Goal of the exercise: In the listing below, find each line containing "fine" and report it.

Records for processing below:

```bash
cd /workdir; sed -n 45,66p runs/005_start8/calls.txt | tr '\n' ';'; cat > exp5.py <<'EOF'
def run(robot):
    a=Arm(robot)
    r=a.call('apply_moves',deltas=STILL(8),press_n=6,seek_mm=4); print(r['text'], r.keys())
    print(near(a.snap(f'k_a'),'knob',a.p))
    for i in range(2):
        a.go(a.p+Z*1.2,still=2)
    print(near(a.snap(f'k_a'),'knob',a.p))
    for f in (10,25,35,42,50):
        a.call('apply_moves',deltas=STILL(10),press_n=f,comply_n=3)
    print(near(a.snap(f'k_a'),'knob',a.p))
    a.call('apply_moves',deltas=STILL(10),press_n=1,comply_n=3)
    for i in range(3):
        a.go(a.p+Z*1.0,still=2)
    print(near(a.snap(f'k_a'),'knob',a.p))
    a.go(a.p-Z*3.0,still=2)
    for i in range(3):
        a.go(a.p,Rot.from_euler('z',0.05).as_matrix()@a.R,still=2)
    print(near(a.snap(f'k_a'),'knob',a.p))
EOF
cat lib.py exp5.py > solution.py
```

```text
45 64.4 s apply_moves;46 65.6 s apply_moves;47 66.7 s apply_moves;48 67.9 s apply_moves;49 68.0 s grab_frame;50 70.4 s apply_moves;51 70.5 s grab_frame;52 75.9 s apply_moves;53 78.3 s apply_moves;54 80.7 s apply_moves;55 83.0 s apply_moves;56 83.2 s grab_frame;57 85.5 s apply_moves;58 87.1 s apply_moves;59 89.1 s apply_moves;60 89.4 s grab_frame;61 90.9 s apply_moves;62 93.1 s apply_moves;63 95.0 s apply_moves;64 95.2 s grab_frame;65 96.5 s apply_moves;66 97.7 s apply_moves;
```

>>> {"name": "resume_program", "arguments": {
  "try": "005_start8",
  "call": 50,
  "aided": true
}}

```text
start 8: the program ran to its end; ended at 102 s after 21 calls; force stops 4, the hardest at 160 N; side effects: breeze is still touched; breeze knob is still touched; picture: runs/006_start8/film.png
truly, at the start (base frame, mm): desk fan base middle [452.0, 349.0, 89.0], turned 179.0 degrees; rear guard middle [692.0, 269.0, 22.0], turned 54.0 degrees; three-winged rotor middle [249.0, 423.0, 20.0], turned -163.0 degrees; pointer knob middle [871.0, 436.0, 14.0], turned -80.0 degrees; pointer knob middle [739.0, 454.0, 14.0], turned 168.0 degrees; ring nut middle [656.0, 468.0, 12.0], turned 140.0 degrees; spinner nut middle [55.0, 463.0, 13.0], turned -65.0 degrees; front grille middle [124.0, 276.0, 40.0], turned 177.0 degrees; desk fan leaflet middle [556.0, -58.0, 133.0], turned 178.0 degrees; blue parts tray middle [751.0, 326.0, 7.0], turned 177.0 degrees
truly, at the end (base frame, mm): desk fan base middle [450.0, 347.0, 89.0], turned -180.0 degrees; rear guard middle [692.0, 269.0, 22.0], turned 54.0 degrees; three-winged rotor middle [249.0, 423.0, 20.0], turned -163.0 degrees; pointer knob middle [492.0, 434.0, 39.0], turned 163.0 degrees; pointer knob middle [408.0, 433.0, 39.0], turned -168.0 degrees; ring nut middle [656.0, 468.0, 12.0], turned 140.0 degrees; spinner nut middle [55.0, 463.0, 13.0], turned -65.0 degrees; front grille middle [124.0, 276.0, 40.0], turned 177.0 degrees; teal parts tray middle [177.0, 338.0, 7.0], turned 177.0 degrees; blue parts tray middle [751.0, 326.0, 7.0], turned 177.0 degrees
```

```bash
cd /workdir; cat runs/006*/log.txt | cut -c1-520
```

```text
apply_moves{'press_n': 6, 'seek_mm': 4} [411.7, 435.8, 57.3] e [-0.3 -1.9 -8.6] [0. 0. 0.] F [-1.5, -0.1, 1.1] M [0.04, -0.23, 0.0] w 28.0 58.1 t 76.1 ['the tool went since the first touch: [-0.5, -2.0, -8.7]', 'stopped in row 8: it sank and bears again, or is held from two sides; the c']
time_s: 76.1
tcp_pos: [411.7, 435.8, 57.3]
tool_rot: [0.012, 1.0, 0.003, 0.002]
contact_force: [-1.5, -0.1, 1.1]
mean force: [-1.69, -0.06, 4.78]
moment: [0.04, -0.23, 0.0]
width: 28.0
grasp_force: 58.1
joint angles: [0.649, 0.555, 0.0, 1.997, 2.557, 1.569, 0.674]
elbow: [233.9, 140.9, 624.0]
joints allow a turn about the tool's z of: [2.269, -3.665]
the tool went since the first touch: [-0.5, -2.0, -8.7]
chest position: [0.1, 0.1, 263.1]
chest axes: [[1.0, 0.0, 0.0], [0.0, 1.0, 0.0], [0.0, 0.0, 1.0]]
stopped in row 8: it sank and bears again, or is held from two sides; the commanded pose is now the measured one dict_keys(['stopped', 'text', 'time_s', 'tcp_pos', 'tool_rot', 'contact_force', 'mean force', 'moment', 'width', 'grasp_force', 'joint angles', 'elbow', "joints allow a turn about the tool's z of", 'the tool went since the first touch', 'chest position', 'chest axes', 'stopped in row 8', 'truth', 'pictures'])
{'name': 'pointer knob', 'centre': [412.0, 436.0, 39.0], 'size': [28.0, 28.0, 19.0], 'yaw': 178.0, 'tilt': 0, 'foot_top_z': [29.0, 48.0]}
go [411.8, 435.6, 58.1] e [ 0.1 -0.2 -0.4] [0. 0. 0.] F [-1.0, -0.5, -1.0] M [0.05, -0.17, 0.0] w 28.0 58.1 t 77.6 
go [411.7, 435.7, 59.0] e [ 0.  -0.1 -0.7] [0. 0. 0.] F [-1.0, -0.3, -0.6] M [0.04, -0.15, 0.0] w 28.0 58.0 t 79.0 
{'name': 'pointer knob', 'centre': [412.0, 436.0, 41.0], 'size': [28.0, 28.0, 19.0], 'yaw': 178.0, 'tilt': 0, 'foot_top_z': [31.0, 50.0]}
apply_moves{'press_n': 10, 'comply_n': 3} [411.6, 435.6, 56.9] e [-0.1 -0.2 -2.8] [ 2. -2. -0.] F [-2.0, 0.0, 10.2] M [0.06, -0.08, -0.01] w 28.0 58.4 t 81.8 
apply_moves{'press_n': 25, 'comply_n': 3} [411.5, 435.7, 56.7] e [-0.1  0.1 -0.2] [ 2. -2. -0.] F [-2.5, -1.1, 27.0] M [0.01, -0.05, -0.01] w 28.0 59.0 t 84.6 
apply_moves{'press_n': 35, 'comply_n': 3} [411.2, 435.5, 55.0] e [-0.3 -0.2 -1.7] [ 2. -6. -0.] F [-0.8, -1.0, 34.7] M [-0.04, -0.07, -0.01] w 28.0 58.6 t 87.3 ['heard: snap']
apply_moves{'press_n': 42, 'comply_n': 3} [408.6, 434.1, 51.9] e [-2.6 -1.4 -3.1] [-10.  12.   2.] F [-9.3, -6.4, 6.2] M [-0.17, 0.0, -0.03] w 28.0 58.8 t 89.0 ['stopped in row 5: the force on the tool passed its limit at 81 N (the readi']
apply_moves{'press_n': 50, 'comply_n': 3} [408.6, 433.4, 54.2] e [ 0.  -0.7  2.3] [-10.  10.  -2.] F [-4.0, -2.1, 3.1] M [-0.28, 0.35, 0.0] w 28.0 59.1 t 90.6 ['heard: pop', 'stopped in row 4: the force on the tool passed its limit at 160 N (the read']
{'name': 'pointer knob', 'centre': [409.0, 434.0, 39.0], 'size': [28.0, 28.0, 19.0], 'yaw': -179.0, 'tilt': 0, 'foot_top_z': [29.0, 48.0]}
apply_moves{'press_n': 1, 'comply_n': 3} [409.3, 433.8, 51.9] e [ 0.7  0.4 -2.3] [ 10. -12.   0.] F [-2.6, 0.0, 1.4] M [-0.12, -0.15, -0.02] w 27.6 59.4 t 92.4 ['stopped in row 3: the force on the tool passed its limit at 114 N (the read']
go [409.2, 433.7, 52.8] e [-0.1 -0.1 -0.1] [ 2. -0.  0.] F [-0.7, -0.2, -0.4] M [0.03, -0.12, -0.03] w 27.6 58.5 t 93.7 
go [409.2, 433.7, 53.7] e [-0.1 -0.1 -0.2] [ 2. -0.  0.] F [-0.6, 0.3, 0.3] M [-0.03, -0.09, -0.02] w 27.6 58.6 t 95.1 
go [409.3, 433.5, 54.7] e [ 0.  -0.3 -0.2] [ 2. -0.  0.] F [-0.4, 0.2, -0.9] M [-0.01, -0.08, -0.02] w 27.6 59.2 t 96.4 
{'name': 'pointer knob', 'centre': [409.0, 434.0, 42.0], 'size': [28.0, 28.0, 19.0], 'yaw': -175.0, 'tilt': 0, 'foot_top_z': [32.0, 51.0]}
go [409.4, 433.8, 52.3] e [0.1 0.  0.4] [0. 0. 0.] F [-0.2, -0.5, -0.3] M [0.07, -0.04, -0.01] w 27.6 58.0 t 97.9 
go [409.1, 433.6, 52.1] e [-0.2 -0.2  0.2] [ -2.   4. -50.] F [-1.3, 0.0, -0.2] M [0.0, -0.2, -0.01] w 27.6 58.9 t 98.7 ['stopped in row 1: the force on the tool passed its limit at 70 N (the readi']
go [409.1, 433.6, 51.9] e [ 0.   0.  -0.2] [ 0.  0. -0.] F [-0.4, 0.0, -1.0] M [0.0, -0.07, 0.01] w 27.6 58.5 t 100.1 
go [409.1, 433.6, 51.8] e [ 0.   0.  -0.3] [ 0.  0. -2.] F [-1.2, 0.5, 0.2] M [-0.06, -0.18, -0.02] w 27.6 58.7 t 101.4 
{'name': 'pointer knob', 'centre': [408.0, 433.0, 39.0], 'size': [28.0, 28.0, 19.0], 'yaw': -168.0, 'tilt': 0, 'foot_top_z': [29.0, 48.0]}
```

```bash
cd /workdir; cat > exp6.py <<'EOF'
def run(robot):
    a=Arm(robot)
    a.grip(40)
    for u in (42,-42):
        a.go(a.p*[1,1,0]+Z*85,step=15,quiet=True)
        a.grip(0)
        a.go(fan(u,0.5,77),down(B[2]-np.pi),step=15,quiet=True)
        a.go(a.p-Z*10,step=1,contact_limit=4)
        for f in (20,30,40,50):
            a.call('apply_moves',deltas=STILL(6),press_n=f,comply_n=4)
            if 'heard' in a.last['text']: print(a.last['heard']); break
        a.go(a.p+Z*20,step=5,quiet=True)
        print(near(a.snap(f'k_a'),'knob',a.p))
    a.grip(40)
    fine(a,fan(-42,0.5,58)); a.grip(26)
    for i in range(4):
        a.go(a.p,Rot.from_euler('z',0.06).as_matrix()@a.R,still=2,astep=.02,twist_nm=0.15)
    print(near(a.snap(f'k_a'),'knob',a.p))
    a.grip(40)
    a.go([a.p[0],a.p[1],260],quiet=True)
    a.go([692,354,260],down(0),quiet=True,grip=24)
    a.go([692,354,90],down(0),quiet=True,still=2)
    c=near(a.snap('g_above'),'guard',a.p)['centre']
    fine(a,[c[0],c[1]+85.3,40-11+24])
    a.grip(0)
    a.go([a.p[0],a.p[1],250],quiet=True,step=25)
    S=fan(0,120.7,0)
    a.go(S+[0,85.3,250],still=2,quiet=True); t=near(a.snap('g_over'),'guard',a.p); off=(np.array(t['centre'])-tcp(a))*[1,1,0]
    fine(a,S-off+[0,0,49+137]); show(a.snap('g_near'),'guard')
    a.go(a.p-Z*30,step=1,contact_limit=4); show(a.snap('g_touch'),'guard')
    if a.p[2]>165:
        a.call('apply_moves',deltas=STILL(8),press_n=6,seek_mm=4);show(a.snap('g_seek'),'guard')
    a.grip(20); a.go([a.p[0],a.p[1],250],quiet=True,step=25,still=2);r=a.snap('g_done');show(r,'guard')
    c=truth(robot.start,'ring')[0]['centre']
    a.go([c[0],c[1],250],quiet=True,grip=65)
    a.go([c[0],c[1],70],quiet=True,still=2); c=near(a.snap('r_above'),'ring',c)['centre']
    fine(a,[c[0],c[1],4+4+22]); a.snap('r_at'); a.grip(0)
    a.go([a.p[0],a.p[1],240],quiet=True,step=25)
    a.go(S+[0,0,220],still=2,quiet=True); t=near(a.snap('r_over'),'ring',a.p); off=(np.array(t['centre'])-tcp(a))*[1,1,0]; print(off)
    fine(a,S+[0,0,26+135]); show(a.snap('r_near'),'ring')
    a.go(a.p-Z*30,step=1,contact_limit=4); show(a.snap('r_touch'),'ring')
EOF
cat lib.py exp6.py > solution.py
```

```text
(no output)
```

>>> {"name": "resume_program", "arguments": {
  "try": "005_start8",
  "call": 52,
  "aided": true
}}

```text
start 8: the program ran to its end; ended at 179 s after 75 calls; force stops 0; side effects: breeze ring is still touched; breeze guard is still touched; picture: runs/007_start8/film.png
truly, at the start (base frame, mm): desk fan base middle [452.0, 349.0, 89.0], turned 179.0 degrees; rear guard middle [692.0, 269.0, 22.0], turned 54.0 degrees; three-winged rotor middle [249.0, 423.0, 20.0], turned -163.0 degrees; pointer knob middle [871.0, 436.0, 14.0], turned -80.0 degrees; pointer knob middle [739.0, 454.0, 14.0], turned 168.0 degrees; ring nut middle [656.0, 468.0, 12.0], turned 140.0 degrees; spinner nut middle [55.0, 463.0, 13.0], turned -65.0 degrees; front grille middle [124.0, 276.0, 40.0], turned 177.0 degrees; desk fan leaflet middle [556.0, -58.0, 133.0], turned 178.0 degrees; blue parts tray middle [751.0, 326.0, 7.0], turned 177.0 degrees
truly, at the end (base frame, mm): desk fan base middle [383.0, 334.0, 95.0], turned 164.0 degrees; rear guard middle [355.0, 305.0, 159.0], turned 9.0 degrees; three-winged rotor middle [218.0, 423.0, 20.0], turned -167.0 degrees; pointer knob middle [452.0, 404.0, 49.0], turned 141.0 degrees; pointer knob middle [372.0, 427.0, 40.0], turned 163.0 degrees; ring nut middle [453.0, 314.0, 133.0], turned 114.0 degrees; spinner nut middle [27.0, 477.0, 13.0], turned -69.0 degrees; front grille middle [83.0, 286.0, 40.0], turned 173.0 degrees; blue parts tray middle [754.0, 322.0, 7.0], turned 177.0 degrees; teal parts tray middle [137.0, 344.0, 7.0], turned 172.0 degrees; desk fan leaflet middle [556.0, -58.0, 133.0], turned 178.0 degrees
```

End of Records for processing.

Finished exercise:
    fine(a,fan(-42,0.5,58)); a.grip(26)
    fine(a,[c[0],c[1]+85.3,40-11+24])
    fine(a,S-off+[0,0,49+137]); show(a.snap('g_near'),'guard')
    fine(a,[c[0],c[1],4+4+22]); a.snap('r_at'); a.grip(0)
    fine(a,S+[0,0,26+135]); show(a.snap('r_near'),'ring')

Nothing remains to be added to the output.